Mordaunt describes the refresh as “a revisit to your soul, a look at your ethics and values”. “What makes you unique? Your strengths, your weaknesses, what’s the attitude in your company? We very much approached it that way.”

He says that was difficult at times. “The brand to me is extremely personal. We’re a family. It’s not a bureaucratic, robotic exercise.”

However, if it’s not difficult, you’re not doing it right, he says.

Positive outcomes

Mordaunt describes the relationship between Property Brokers and Voice as “overwhelmingly positive”. VOICE has authenticity, he says – “they were real”.

“Get them out of Auckland and you’d think you’ll get a bit of ‘bullsh*t and jellybeans’, but there was nothing like that.”
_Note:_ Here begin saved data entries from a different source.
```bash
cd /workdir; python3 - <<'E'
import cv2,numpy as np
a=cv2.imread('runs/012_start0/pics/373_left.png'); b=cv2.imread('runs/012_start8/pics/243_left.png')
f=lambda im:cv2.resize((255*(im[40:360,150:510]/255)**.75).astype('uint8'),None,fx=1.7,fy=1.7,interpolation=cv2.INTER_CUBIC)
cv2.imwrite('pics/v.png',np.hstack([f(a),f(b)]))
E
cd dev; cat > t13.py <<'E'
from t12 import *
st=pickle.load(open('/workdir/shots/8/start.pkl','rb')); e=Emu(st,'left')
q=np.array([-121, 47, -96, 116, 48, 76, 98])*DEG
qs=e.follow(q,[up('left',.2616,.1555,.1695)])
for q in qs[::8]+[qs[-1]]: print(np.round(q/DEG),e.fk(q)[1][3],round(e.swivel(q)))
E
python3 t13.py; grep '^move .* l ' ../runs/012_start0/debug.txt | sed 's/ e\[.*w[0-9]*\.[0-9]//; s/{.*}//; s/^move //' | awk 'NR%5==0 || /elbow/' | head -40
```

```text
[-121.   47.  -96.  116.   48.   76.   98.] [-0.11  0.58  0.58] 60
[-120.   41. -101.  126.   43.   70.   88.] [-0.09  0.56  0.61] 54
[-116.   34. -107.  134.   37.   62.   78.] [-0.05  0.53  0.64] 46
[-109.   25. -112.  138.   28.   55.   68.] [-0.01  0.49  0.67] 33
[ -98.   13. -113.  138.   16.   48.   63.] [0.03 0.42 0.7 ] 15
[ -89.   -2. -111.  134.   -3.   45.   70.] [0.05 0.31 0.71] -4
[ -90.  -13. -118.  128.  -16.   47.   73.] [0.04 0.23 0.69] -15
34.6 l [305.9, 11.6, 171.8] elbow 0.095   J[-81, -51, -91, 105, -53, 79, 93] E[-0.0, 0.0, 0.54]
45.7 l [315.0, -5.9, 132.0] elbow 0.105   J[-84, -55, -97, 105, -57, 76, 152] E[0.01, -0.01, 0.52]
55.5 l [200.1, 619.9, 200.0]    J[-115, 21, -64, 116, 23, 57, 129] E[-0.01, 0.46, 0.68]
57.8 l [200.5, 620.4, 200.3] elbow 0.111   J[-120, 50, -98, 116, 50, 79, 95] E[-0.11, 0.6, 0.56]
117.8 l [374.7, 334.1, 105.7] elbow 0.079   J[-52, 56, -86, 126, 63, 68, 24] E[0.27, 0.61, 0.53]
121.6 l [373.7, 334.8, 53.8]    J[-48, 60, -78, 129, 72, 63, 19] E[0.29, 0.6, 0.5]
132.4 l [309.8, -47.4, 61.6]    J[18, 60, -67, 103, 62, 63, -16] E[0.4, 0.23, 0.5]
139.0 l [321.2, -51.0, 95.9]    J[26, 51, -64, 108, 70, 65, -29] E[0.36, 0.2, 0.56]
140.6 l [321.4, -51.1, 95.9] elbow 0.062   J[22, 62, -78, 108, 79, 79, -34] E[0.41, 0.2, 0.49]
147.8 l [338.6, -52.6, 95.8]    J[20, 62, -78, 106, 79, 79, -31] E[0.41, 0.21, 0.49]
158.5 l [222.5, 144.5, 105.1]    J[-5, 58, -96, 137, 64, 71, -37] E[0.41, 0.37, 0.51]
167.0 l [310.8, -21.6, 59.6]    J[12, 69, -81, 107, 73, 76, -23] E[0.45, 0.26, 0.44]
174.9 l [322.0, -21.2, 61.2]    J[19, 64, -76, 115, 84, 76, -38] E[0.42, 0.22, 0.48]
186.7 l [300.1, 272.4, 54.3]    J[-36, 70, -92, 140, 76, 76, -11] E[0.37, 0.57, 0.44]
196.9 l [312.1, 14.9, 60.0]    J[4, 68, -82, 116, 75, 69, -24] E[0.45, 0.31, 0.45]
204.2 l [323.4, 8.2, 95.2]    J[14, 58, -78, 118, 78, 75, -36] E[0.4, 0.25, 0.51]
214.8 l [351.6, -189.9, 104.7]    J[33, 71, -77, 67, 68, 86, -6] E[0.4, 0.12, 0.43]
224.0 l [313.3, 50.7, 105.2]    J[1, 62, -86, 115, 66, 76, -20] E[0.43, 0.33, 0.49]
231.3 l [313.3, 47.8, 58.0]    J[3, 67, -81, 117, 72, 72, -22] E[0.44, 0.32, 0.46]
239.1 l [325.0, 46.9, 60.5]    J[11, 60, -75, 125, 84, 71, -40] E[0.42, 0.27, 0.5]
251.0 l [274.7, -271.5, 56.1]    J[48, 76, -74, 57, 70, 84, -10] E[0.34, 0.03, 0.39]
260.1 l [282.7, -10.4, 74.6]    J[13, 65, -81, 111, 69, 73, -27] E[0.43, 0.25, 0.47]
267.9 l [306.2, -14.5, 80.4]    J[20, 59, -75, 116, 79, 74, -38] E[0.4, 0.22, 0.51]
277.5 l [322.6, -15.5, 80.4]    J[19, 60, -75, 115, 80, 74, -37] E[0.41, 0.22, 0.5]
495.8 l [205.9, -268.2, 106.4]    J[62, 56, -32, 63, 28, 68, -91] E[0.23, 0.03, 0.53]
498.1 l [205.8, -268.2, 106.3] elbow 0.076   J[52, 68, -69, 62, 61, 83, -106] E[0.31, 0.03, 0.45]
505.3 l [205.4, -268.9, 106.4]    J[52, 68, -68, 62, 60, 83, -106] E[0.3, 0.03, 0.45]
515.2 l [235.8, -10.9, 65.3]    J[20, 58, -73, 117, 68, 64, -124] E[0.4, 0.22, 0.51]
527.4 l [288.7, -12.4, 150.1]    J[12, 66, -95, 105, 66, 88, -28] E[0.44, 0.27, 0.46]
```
Property Brokers’ staff embraced the brand refresh says Tim, and on social media the brand is significantly better.

Marketing manager Tony Mordaunt believes the refresh was an opportunity to take stock of where they were as a company; its values and directions.

“It was a good chance to breathe new life into the company.”

Whether it’s refreshing or full rebranding, Voice has applied its decades of experience to many brands, including Frucor Suntory (formerly Frucor Beverages), Aunt Jean’s Dairy and O-I Glass.

Branding works because it literally changes what people think of a product, explains Sagar.

“Think of how Lewis Road Creamery redefined the value of milk and dairy products, or how Whittakers made their chocolate the true chocolate of chocolate lovers. Both brands work well because they establish value and values. They speak for the product before a consumer even tastes it.”

The recent Nike ad ‘Believe in something even if it means sacrificing everything’ is another example of work that has a strong point of view and makes a difference, adds Sagar.

“Again, Nike reminds us of their brand’s soul and purpose, a lesson to us all in this often unauthentic ‘instagram’ age about why we have brands and the value of authenticity.

“The brands listed above, as well as brands we’ve worked with like Property Brokers and Aunt Jean’s Dairy, represent excellence in branding via their authenticity which is genuine, and comes from the client.”